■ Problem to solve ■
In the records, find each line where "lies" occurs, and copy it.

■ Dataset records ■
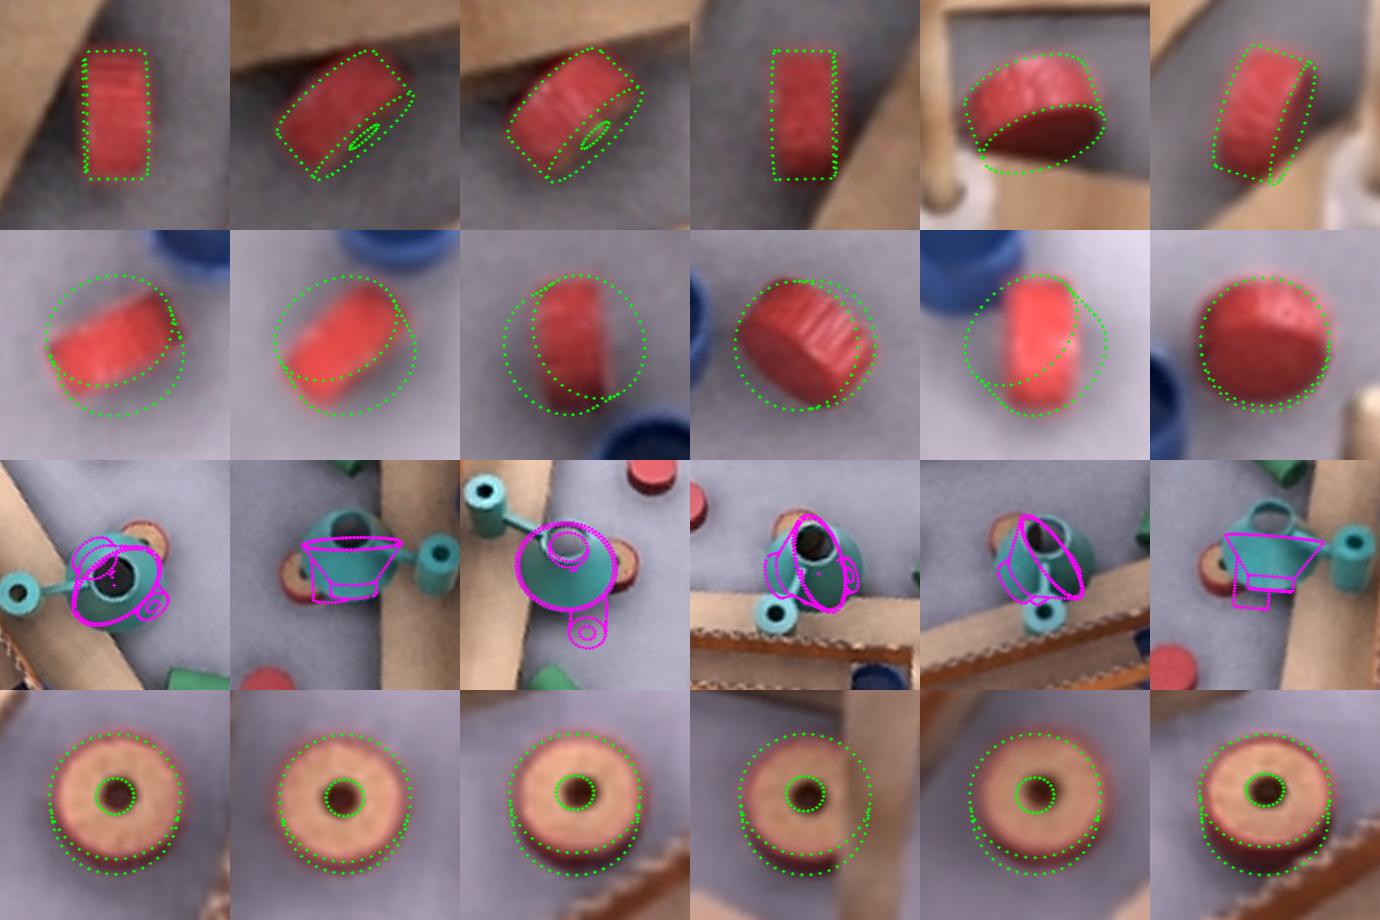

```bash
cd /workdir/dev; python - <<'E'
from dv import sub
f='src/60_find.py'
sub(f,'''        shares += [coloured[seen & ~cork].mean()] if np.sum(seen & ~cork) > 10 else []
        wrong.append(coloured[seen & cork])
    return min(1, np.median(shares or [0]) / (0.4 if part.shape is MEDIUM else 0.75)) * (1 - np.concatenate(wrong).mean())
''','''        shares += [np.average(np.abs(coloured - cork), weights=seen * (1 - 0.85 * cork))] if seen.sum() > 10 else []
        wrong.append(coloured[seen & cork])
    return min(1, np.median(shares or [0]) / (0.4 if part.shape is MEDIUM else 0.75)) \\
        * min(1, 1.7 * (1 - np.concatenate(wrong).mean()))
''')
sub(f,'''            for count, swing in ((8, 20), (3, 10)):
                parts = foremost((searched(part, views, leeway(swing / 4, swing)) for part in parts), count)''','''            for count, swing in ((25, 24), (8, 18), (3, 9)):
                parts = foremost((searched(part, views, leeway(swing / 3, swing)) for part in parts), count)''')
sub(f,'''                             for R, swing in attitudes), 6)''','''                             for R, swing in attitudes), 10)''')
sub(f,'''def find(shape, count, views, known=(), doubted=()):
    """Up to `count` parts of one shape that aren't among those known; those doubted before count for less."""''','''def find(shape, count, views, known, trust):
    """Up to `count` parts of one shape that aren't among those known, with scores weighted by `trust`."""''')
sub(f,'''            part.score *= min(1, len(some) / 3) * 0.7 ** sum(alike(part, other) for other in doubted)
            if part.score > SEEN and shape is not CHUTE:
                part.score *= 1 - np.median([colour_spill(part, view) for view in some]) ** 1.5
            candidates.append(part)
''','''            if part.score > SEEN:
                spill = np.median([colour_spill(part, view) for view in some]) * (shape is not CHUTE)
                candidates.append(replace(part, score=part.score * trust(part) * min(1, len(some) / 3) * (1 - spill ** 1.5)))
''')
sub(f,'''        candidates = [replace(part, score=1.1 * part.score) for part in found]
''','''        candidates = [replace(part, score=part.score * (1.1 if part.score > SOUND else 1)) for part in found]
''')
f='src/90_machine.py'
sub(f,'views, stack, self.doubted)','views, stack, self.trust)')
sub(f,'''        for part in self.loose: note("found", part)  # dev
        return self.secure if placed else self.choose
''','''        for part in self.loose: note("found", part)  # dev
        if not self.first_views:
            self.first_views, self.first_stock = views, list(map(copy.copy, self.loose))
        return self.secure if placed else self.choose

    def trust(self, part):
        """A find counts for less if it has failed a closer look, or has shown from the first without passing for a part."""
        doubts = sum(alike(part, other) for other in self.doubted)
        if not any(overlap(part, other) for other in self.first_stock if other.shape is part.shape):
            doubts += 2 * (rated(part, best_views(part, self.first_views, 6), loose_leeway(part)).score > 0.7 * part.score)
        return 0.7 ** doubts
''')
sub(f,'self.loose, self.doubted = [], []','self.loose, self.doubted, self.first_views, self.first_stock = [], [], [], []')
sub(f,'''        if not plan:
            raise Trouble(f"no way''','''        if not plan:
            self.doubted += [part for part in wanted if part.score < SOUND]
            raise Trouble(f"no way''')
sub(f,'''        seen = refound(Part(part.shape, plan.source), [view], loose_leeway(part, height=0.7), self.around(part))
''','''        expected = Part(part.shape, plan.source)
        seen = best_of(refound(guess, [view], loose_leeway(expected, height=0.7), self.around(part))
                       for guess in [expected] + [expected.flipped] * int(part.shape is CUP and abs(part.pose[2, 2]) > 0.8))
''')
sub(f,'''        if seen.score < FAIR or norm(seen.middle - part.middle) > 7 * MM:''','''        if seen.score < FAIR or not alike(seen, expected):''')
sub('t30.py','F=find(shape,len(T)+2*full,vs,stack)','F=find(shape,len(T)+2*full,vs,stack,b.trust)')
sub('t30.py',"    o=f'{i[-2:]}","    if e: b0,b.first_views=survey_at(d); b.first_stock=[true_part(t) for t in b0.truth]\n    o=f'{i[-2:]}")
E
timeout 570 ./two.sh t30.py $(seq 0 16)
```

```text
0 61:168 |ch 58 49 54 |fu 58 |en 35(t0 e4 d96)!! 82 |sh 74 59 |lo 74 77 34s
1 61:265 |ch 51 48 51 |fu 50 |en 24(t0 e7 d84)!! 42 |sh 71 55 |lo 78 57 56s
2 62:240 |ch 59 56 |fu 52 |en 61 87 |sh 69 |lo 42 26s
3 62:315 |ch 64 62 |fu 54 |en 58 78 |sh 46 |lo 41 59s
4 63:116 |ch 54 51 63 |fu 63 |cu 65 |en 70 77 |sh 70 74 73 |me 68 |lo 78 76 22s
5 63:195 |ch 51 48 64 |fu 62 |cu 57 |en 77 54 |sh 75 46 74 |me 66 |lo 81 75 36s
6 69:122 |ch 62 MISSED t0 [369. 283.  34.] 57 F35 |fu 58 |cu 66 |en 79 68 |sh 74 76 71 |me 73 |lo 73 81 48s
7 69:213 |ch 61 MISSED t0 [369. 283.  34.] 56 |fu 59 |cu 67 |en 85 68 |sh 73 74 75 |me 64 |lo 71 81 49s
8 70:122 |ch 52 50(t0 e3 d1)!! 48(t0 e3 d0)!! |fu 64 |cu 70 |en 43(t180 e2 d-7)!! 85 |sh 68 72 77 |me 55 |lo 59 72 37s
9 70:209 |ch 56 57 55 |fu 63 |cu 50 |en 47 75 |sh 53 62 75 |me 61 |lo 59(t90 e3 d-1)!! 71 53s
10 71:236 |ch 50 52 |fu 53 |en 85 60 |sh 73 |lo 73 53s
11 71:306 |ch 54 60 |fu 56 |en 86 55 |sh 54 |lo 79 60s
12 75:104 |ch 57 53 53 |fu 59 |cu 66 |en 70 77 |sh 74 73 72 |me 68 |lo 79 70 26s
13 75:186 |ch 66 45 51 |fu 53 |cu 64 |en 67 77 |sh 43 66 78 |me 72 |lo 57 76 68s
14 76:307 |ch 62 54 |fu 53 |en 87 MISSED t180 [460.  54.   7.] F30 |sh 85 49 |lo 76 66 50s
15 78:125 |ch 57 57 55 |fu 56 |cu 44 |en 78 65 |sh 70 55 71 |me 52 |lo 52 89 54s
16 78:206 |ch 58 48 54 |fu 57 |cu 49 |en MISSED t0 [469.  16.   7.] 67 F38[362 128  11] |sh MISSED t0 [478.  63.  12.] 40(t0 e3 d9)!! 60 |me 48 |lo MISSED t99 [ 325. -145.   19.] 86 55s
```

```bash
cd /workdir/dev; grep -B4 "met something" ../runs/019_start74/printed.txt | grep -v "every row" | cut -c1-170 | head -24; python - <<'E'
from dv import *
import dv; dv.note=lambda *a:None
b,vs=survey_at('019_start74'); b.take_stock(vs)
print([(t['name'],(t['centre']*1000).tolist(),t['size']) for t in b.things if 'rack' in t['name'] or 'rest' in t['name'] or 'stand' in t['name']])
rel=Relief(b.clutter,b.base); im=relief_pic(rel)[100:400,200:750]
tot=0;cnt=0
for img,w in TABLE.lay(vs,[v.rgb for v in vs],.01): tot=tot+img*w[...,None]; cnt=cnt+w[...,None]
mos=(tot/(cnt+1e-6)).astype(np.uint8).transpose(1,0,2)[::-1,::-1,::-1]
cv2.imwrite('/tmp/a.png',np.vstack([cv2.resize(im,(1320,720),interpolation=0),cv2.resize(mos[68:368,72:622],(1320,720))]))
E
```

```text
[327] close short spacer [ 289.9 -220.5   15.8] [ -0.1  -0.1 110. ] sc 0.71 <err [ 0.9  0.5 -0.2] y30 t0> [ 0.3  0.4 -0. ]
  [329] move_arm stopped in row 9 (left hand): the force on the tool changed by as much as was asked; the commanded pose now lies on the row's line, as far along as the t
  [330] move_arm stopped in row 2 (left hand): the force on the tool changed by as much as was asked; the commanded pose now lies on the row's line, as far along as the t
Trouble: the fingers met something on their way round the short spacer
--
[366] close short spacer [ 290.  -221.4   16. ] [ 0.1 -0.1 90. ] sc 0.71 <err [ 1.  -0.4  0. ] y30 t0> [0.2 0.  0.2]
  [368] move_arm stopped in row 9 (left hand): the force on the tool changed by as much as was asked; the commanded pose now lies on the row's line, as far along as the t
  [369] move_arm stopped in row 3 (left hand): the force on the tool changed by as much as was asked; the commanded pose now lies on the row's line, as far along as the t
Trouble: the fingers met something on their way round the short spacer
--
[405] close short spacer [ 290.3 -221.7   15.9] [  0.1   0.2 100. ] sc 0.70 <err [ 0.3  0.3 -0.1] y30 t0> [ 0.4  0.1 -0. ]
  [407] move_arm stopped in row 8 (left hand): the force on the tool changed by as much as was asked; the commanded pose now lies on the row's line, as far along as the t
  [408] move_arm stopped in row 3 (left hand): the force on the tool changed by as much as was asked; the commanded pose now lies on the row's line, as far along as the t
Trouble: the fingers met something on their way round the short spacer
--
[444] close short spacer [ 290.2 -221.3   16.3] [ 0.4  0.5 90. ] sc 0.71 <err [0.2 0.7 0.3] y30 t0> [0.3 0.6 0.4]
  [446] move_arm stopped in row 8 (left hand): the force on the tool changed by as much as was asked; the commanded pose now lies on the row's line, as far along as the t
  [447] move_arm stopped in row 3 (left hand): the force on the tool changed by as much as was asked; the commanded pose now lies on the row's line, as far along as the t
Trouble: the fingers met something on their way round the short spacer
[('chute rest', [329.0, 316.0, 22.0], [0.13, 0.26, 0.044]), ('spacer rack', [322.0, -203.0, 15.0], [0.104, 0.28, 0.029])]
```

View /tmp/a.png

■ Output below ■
  [329] move_arm stopped in row 9 (left hand): the force on the tool changed by as much as was asked; the commanded pose now lies on the row's line, as far along as the t
  [330] move_arm stopped in row 2 (left hand): the force on the tool changed by as much as was asked; the commanded pose now lies on the row's line, as far along as the t
  [368] move_arm stopped in row 9 (left hand): the force on the tool changed by as much as was asked; the commanded pose now lies on the row's line, as far along as the t
  [369] move_arm stopped in row 3 (left hand): the force on the tool changed by as much as was asked; the commanded pose now lies on the row's line, as far along as the t
  [407] move_arm stopped in row 8 (left hand): the force on the tool changed by as much as was asked; the commanded pose now lies on the row's line, as far along as the t
  [408] move_arm stopped in row 3 (left hand): the force on the tool changed by as much as was asked; the commanded pose now lies on the row's line, as far along as the t
  [446] move_arm stopped in row 8 (left hand): the force on the tool changed by as much as was asked; the commanded pose now lies on the row's line, as far along as the t
  [447] move_arm stopped in row 3 (left hand): the force on the tool changed by as much as was asked; the commanded pose now lies on the row's line, as far along as the t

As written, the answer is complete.